What ever happened to /hail?

hailing

While marveling at SOE’s name giving for their newly announced MMO title, a recent twitter conversation with @Mylin1 made me painfully aware of one simple thing: how much I miss hailing in MMOs and all it stood for.

What ever happened to /hail? In my memory it was the most common greeting in older MMOs, certainly in Ultima Online and it wasn’t just for the role players. /Hail was part of early MMO culture, maybe MUD culture too (feel free to jump in), and it instantly gave every social exchange a more serious, almost solemn coating. It was like a portkey for immersion, a sign that this was a different world you traveled – a world of dragons and magic. In real life you were Sam the history teacher but here you were Lorella Stormcloak, five times Grand Mistress of Arcane Arts.

hail

image @ http://www.aschulze.net/ultima/stories/story027.htm

When and why exactly we lost /hail I do not know. Maybe it was that later MMOs outgrew the classic medieval setting of Ultima Online that set such a perfect stage for the odd Shakespearean prose. Maybe it’s that after WoW’s successes, the genre became too mainstream and “Mr. T-cool” to allow for this kind of geeky eccentricity. I remember still seeing /hail around in vanilla WoW but that’s about the last time I’ve encountered it in the world of online games.

Oh hail, how I miss thee. Like so many other things we’ve lost on the way, you’re a remnant of a bygone age, a symbol of our early beginnings.

Happy weekend holidays everybody and a solemn /hail to all of you! May your road be safe and your loot plentiful.

26 comments

  1. I seem to recall that “Hail” was one of the verbal greetings delivered by the Tauren. But other than that, I don’t know. The NPCs in Rift sometimes say either “Hail, traveler” or “Ho, traveler,” I can’t remember for sure.

    1. I can see LOTRO being one of the few games where that’s still a thing, given its setting and community.

  2. In my (admittedly anecdotal) experience it is not just hail that disappeared, but the greeting of strangers altogether. Maybe it’s just that meeting someone else is not special anymore? You are rarely in your own little adventure in the wilds and happy to see a (friendly) face.
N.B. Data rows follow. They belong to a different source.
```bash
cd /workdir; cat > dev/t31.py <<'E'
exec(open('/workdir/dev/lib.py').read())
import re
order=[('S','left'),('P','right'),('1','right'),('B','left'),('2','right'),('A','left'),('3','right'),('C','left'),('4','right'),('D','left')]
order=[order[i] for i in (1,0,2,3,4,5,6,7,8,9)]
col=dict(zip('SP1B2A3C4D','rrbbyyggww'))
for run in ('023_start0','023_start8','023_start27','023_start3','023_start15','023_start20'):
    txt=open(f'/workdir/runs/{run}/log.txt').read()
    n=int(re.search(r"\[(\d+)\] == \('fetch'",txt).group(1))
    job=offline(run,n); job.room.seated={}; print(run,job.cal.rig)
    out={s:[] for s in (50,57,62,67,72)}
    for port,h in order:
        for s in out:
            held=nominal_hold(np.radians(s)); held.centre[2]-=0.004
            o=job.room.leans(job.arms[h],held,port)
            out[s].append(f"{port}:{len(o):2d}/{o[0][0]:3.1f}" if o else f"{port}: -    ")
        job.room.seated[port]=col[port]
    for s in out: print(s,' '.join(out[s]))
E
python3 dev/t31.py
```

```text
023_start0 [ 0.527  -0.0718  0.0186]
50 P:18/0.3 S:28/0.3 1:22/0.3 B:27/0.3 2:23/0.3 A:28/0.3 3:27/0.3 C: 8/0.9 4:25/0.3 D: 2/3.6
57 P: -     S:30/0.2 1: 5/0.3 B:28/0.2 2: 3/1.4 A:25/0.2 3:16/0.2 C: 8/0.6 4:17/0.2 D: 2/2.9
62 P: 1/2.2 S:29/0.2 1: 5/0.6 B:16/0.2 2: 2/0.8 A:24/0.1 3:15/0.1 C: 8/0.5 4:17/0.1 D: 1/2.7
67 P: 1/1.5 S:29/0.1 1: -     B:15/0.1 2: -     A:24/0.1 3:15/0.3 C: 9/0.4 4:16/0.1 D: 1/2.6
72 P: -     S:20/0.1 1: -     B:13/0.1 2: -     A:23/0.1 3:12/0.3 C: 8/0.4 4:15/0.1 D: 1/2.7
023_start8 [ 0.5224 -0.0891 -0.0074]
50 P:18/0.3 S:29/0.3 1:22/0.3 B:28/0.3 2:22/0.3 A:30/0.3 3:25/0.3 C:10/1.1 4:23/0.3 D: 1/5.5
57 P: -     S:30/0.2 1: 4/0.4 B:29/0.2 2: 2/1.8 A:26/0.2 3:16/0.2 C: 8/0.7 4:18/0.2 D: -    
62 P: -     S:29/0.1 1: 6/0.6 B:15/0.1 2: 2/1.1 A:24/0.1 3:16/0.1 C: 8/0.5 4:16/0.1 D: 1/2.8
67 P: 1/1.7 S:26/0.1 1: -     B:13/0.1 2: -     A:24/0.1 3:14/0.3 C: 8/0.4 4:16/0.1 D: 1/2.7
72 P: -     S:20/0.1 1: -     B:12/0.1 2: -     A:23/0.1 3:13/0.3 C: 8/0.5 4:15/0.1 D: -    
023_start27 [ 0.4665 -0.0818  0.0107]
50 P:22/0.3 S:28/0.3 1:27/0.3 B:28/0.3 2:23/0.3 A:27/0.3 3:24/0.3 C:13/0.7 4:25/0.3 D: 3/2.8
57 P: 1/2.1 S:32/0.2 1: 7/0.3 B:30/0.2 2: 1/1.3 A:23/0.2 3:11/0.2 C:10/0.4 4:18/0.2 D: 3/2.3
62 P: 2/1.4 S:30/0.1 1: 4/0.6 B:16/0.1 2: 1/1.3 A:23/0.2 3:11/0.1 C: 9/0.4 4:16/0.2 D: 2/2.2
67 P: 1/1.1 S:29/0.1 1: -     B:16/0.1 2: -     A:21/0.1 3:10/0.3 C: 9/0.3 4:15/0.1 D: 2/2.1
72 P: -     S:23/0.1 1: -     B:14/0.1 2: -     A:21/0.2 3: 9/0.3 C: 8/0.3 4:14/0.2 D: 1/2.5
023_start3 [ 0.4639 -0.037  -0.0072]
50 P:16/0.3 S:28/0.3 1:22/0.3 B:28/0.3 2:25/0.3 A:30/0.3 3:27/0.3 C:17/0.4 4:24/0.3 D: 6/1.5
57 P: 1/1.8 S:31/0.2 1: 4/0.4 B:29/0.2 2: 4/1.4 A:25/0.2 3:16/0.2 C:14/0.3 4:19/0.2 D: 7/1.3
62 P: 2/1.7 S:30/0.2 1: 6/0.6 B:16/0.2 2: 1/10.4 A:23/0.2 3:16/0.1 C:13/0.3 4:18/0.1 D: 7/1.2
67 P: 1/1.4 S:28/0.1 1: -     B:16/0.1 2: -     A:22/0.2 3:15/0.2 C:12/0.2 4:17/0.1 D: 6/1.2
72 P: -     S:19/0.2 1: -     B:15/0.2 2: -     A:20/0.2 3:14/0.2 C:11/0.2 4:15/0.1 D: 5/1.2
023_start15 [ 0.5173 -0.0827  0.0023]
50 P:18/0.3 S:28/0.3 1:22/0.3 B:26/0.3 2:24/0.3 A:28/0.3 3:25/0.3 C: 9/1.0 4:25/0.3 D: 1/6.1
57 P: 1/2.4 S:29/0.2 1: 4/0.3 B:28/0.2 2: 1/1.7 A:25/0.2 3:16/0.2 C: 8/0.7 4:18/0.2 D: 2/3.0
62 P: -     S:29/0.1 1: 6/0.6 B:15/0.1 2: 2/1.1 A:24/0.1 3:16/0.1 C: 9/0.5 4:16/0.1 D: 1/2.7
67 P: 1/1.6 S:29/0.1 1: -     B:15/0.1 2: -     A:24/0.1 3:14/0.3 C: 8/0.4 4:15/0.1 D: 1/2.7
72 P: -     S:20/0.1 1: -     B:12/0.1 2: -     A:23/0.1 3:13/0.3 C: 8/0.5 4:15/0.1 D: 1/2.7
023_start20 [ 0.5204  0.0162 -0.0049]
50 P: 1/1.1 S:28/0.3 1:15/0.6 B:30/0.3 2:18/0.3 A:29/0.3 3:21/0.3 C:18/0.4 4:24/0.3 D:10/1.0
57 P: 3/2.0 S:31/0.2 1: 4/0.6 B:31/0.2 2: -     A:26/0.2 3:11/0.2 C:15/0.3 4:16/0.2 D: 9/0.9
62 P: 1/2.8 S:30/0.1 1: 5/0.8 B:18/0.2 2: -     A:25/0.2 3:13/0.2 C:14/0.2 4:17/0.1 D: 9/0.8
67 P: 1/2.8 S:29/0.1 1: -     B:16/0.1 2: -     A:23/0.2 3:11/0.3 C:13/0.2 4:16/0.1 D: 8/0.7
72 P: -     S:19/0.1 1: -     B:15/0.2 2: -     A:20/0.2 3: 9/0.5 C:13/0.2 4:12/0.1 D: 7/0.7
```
Instead you are more likely annoyed at that other guy tagging “your” mobs.

    1. Oh my – Scrusi? long time no see 🙂 Your absence has been noted in the blogosphere!

      You’re very right of course. That’s a thing I didn’t mention, that the community has most definitely changed too and become more common place, taking social interactions for granted and not depending on them as much anymore. It’s quite remarkable what the disappearance of simple greeting formulas can reveal to us.

  3. By the time I came on the MMO scene, /hail was long gone. I’m with Rowan in that I remember it more as the Tauren greeting than anything anyone would do in-game.

    When I dabbled in an early online game, Gemstone, available through the GEnie network (a competitor to Prodigy and AOL), I don’t recall players do the /hail there either. Maybe it was only a subset of MMO/online players –those most interested in RP– that did that.

  4. Hmm, I’m a relatively recent resident of online worlds, but I did use /hail in LotRO… without having a clue of any attached nostalgic meaning. I guess I just thought it fitted the world of Middle-earth quite well, plus I’m an Elf, one of the more formal/stiff kinds roaming about after all. I don’t use /hail in SWTOR, since it just feels less appropriate there. But as others have previously said, greeting in general was way more common practice back in the day (for me meaning LotRO’s early days) than now.

      1. Considering someone’s more apt to call you a nerfherder –or worse, a Jedi– for saying “Hail!”, it’s probably a good thing people don’t do it on SWTOR.

  5. /Hail was an integral part of EQ1 too, beyond the meeting of new players and teammates – there were no question marks above NPC’s heads, you had to use /hail to engage with NPC’s to find out if they might have a quest for you. There were online resources for EQ at the time ofc but nothing like the resources players need to cope with the game today! When a new expansion hit, when new content was released, there was only one way to find out who had these quests and that was a /hailfest

      1. it was an interesting system…and I use the word interesting to replace words such as random, irritating, frustrating, annoying…
        Essentially you would walk up to an NPC and hail them and they would say something like “It’s a warm day, I wish I had some nice cool [lizard ale] to quench my thirst”
        to which you would need to find the correct way to use the trigger words to continue the conversation so you would reply…
        “what lizard ale?”
        “lizard ale”
        “who sells lizard ale?”
        “where do I get lizard ale?”
        “what kind of messed up weirdo wants to drink lizard ale when that innkeeper has mead?”
        and eventually he’d reply something like “mmm lizard ale, yes I’d love some but it only comes from [croczars] in sebilis” and you’d continue until you got some idea of what you were doing or clawed your own eyeballs out in frustration.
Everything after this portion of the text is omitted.